Savery stated that this circumstance immediately suggested to him the possibility of giving effect to the atmospheric pressure by creating a vacuum in this manner. He thought that if, instead of exhausting the barrel of a pump by the usual laborious method of a piston and sucker, it was exhausted by first filling it with steam, and then condensing the same steam, the atmospheric pressure would force the water from the well into the pump-barrel, and into any vessel connected with it, provided that vessel were not more than about thirty-four feet above the elevation of the water in the well. He perceived also, that, having lifted the water to this height, he might use the elastic force of steam in the manner described by the Marquis of Worcester to raise the same water to a still greater elevation, and that the same steam which accomplished this mechanical effect would serve, by its subsequent condensation, to reproduce the vacuum, and draw up more water.

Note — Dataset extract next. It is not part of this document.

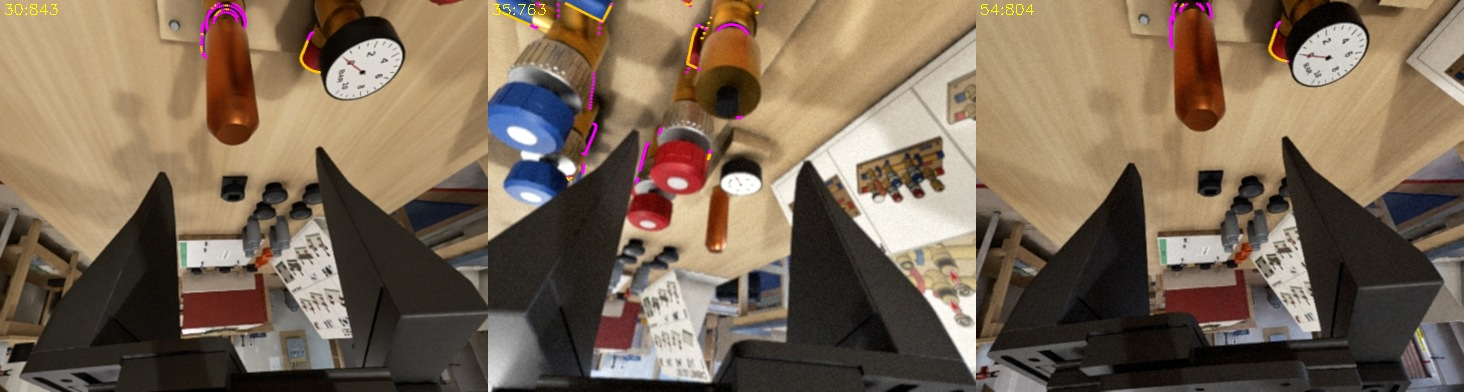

It was on this principle that Savery constructed the first engine in which steam was ever brought into practical operation.
BRANCA'S ENGINE.
FOOTNOTES:
[1] Arago, Eloge historique de James Watt; p. 22.
[2] Ibid., p. 21. note.
[3] Farey, Treatise on the Steam Engine, p. 93.
[4] Arago, sur les Machines à Vapeur, Annuaire, 1829, p. 165
[5] Spiritus, breath or air.
[6] Exactly 15·68 oz. = 0·98 lb.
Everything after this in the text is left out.